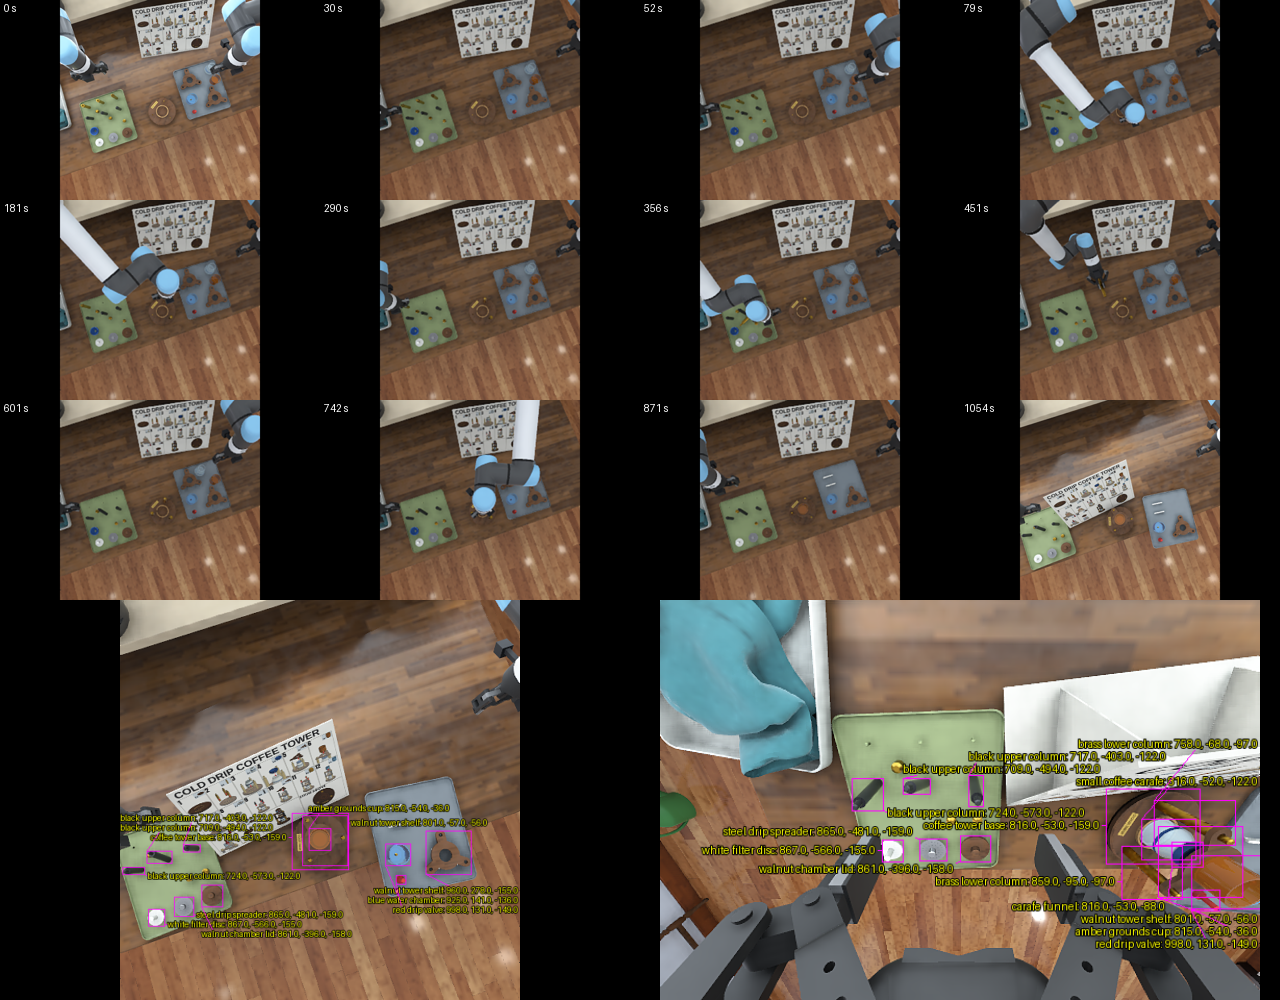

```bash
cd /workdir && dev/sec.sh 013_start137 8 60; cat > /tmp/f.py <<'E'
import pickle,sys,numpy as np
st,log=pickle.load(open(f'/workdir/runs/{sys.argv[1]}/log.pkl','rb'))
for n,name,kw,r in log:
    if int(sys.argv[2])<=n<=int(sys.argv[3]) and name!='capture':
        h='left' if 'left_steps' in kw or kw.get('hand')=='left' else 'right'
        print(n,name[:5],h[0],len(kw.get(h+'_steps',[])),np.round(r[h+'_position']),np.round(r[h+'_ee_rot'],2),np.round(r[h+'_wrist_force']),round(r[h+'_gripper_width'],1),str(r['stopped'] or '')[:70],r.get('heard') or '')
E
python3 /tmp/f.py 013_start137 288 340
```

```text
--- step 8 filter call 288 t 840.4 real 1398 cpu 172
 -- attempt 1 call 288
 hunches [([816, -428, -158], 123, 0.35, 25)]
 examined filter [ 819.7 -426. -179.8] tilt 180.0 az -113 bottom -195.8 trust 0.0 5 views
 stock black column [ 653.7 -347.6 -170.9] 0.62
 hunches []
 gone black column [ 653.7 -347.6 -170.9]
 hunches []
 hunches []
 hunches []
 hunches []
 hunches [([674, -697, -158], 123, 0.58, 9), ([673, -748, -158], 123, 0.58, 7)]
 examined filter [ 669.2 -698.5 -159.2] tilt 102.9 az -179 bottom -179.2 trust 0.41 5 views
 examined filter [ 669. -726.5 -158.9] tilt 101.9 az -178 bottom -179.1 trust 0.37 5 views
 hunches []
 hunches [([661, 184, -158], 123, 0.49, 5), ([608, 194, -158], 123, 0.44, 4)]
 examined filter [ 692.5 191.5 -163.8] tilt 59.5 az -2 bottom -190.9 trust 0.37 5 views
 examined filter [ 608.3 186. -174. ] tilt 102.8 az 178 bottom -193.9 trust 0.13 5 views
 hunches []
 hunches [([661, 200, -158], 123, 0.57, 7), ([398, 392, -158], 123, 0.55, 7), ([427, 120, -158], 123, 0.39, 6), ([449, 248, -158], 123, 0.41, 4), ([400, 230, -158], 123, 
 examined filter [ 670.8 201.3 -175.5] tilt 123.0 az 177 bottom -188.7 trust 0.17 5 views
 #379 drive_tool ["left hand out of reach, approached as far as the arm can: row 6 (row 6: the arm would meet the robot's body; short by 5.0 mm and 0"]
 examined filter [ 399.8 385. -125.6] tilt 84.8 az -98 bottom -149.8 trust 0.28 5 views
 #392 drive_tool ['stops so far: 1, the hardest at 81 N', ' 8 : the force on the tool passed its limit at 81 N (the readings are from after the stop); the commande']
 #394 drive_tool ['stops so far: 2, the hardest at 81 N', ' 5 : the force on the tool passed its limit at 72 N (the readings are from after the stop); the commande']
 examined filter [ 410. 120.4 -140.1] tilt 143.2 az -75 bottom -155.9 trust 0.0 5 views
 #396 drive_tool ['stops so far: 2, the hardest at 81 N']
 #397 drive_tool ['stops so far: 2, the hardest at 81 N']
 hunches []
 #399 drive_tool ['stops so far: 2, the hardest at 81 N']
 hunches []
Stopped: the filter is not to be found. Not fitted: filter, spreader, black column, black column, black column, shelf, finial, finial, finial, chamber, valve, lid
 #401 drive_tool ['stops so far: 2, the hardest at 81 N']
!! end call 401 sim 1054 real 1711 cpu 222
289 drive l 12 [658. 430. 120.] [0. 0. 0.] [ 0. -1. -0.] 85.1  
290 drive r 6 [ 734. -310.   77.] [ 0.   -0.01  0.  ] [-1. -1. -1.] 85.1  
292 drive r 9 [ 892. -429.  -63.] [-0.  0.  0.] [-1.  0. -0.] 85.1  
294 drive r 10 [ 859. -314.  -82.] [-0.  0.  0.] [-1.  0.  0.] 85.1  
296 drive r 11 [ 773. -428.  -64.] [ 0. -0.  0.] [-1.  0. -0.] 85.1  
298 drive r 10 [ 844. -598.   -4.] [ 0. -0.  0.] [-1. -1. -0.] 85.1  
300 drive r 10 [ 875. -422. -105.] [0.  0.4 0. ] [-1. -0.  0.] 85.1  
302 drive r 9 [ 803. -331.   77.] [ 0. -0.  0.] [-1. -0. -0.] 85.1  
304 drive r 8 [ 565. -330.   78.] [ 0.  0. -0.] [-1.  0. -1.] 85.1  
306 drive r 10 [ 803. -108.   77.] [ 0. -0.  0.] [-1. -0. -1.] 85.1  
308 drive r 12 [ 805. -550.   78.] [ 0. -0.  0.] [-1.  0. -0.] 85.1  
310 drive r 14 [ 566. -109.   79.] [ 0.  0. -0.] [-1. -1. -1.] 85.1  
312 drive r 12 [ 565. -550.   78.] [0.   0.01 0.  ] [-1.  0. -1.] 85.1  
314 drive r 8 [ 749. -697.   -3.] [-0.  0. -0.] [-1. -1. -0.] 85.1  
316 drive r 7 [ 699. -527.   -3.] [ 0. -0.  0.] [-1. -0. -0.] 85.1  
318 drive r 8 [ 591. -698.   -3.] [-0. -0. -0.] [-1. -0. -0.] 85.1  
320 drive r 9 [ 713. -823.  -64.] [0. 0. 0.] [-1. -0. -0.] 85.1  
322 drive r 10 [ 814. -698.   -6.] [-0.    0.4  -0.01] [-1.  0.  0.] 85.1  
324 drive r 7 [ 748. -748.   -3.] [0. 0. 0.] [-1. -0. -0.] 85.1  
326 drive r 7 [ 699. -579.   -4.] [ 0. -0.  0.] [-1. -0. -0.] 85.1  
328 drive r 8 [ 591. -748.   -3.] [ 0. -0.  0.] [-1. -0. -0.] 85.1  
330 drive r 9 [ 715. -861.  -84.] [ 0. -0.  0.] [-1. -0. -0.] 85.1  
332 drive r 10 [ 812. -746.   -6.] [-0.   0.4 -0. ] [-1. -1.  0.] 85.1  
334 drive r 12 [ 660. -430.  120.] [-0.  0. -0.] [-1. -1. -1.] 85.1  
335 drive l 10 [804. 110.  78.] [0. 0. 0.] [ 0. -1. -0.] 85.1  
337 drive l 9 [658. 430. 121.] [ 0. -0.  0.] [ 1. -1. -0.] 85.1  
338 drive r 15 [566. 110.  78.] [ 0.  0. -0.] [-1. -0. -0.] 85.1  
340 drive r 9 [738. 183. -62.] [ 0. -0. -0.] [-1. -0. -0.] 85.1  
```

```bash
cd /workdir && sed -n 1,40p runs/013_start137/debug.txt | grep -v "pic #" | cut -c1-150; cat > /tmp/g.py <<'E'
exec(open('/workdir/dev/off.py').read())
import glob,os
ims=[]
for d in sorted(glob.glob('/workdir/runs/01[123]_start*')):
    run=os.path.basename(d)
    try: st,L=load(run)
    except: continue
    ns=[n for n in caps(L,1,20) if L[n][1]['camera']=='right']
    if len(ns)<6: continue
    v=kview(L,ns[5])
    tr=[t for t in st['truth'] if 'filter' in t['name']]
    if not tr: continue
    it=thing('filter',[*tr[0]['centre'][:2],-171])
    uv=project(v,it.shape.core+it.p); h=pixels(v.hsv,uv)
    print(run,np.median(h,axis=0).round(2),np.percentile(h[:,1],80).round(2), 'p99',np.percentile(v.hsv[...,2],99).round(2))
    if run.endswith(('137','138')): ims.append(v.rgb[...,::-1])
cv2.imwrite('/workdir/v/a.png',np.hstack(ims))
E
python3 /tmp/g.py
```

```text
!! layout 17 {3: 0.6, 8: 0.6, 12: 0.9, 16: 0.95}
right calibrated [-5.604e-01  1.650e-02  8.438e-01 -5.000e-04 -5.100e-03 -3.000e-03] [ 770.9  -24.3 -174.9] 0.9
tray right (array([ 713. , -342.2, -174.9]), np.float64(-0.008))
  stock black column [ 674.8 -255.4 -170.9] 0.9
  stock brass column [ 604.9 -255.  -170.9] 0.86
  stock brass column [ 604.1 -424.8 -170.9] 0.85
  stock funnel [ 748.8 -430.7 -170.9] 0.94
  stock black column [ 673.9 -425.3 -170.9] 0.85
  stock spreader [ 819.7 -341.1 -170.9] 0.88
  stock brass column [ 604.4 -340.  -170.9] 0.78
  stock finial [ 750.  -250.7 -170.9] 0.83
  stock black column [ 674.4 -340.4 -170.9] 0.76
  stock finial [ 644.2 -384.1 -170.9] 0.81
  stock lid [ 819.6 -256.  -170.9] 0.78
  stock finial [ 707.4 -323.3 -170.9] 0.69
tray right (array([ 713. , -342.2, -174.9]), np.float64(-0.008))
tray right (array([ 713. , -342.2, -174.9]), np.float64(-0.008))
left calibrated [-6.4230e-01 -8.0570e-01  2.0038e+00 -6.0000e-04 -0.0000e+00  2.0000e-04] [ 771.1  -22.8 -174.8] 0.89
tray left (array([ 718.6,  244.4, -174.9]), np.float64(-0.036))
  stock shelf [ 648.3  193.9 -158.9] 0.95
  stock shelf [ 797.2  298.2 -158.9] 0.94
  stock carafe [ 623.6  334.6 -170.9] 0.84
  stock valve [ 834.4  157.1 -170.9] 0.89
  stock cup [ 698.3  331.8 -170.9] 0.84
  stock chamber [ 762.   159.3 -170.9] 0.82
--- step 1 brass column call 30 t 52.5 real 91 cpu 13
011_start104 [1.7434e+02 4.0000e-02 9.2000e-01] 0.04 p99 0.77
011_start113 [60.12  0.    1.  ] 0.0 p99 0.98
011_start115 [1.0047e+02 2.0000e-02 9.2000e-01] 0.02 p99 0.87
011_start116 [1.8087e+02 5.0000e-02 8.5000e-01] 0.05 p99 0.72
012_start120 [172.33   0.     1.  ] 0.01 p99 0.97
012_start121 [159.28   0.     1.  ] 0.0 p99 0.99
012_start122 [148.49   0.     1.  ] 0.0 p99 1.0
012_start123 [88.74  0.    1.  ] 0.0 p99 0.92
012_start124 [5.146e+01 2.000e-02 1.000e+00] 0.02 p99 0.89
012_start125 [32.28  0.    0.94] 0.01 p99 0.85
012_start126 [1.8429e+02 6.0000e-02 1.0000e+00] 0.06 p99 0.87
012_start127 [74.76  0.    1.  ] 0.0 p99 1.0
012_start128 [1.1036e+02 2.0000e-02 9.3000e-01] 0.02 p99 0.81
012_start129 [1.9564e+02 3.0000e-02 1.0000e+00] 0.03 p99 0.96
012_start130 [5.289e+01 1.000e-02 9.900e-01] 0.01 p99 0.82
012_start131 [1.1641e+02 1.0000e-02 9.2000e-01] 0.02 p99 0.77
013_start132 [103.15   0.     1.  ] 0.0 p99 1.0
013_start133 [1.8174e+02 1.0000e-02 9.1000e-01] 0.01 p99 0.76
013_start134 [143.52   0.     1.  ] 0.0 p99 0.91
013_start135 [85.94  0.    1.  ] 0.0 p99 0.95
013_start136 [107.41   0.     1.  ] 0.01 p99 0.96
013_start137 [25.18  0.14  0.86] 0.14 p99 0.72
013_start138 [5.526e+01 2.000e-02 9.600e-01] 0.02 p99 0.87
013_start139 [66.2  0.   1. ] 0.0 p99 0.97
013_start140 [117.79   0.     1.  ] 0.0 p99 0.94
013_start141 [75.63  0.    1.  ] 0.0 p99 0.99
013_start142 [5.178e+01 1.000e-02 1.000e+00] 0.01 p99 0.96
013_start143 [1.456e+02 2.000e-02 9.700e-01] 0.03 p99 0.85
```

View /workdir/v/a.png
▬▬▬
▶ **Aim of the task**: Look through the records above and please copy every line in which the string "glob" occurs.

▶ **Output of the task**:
import glob,os
for d in sorted(glob.glob('/workdir/runs/01[123]_start*')):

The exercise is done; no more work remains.